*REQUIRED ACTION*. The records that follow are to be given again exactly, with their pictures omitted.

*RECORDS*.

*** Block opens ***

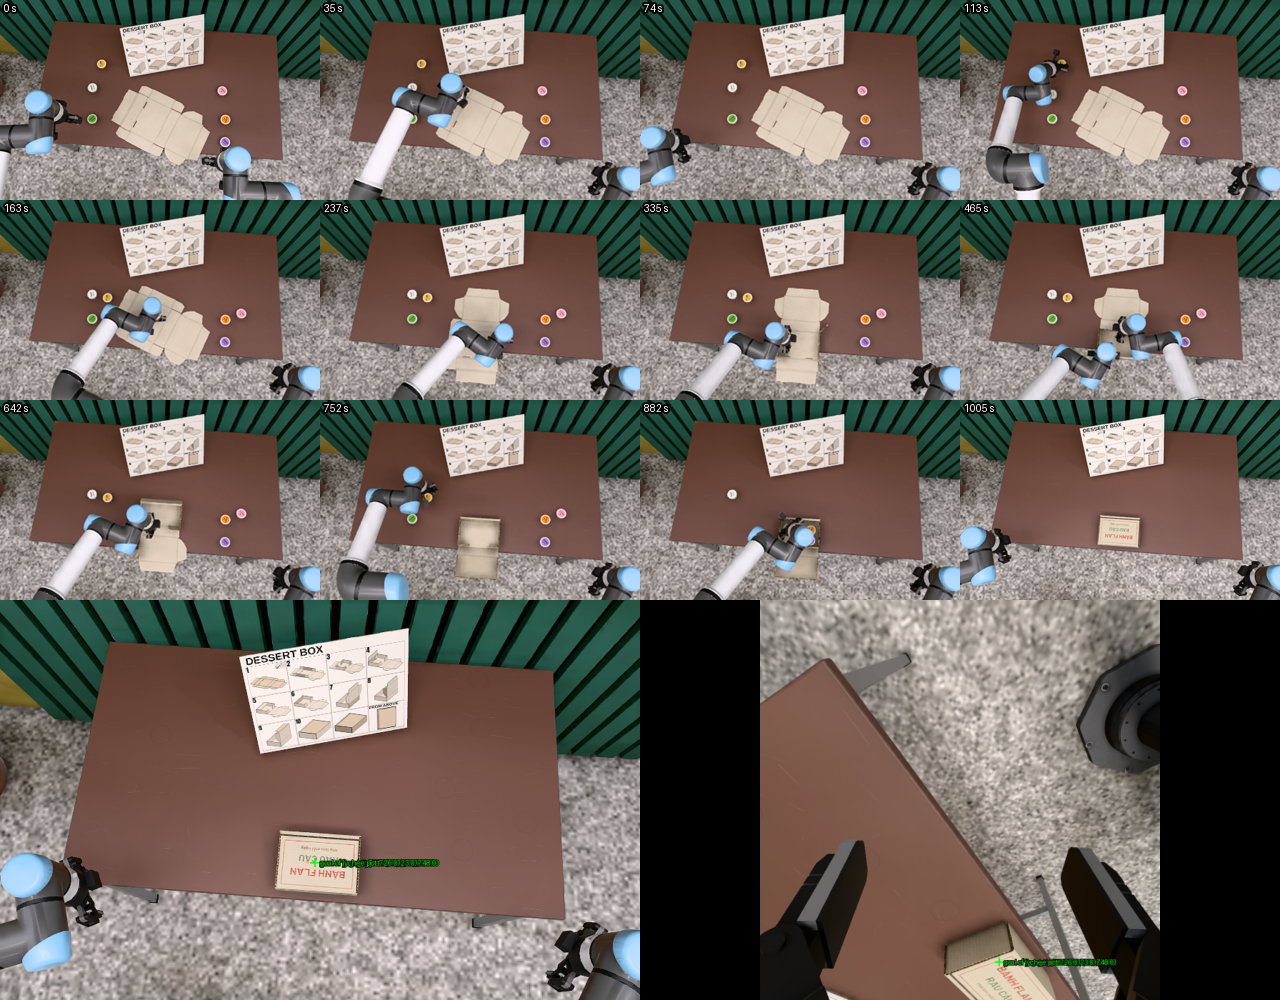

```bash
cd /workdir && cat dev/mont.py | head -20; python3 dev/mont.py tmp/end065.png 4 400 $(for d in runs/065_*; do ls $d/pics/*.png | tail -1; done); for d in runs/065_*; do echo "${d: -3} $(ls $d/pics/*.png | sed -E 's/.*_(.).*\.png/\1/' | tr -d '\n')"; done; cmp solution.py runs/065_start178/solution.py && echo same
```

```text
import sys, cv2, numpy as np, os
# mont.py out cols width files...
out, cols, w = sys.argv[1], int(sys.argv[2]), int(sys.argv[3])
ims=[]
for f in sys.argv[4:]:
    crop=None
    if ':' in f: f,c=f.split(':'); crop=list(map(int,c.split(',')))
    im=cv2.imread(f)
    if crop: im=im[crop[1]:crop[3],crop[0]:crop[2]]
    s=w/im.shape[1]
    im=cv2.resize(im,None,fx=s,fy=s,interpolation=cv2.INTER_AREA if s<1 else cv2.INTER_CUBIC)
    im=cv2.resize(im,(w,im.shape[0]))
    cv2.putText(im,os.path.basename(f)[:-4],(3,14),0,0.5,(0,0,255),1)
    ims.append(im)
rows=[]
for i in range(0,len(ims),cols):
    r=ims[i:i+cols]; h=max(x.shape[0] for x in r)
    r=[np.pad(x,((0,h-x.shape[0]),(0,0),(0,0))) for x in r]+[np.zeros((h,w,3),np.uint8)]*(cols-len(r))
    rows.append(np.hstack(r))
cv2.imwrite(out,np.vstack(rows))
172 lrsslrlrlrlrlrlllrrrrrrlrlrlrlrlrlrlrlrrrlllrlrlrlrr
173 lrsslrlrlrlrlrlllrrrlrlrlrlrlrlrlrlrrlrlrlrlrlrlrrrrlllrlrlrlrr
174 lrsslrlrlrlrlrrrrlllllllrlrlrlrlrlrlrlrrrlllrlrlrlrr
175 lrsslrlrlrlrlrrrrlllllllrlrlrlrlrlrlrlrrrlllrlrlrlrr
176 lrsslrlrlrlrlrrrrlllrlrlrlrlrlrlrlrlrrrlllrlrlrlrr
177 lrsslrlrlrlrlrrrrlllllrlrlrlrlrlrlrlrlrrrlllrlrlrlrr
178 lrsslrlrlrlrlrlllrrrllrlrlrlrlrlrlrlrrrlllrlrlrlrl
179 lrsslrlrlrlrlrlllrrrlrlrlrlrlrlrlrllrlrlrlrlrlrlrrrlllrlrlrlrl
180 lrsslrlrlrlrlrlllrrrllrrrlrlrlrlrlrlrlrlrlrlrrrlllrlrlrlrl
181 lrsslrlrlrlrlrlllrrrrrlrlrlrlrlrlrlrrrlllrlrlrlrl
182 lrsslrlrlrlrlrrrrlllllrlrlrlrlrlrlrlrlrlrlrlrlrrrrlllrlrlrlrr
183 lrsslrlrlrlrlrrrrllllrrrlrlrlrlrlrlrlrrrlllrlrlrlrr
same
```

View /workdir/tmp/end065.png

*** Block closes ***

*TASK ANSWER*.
```bash
cd /workdir && cat dev/mont.py | head -20; python3 dev/mont.py tmp/end065.png 4 400 $(for d in runs/065_*; do ls $d/pics/*.png | tail -1; done); for d in runs/065_*; do echo "${d: -3} $(ls $d/pics/*.png | sed -E 's/.*_(.).*\.png/\1/' | tr -d '\n')"; done; cmp solution.py runs/065_start178/solution.py && echo same
```

```text
import sys, cv2, numpy as np, os
# mont.py out cols width files...
out, cols, w = sys.argv[1], int(sys.argv[2]), int(sys.argv[3])
ims=[]
for f in sys.argv[4:]:
    crop=None
    if ':' in f: f,c=f.split(':'); crop=list(map(int,c.split(',')))
    im=cv2.imread(f)
    if crop: im=im[crop[1]:crop[3],crop[0]:crop[2]]
    s=w/im.shape[1]
    im=cv2.resize(im,None,fx=s,fy=s,interpolation=cv2.INTER_AREA if s<1 else cv2.INTER_CUBIC)
    im=cv2.resize(im,(w,im.shape[0]))
    cv2.putText(im,os.path.basename(f)[:-4],(3,14),0,0.5,(0,0,255),1)
    ims.append(im)
rows=[]
for i in range(0,len(ims),cols):
    r=ims[i:i+cols]; h=max(x.shape[0] for x in r)
    r=[np.pad(x,((0,h-x.shape[0]),(0,0),(0,0))) for x in r]+[np.zeros((h,w,3),np.uint8)]*(cols-len(r))
    rows.append(np.hstack(r))
cv2.imwrite(out,np.vstack(rows))
172 lrsslrlrlrlrlrlllrrrrrrlrlrlrlrlrlrlrlrrrlllrlrlrlrr
173 lrsslrlrlrlrlrlllrrrlrlrlrlrlrlrlrlrrlrlrlrlrlrlrrrrlllrlrlrlrr
174 lrsslrlrlrlrlrrrrlllllllrlrlrlrlrlrlrlrrrlllrlrlrlrr
175 lrsslrlrlrlrlrrrrlllllllrlrlrlrlrlrlrlrrrlllrlrlrlrr
176 lrsslrlrlrlrlrrrrlllrlrlrlrlrlrlrlrlrrrlllrlrlrlrr
177 lrsslrlrlrlrlrrrrlllllrlrlrlrlrlrlrlrlrrrlllrlrlrlrr
178 lrsslrlrlrlrlrlllrrrllrlrlrlrlrlrlrlrrrlllrlrlrlrl
179 lrsslrlrlrlrlrlllrrrlrlrlrlrlrlrlrllrlrlrlrlrlrlrrrlllrlrlrlrl
180 lrsslrlrlrlrlrlllrrrllrrrlrlrlrlrlrlrlrlrlrlrrrlllrlrlrlrl
181 lrsslrlrlrlrlrlllrrrrrlrlrlrlrlrlrlrrrlllrlrlrlrl
182 lrsslrlrlrlrlrrrrlllllrlrlrlrlrlrlrlrlrlrlrlrlrrrrlllrlrlrlrr
183 lrsslrlrlrlrlrrrrllllrrrlrlrlrlrlrlrlrrrlllrlrlrlrr
same
```

View /workdir/tmp/end065.png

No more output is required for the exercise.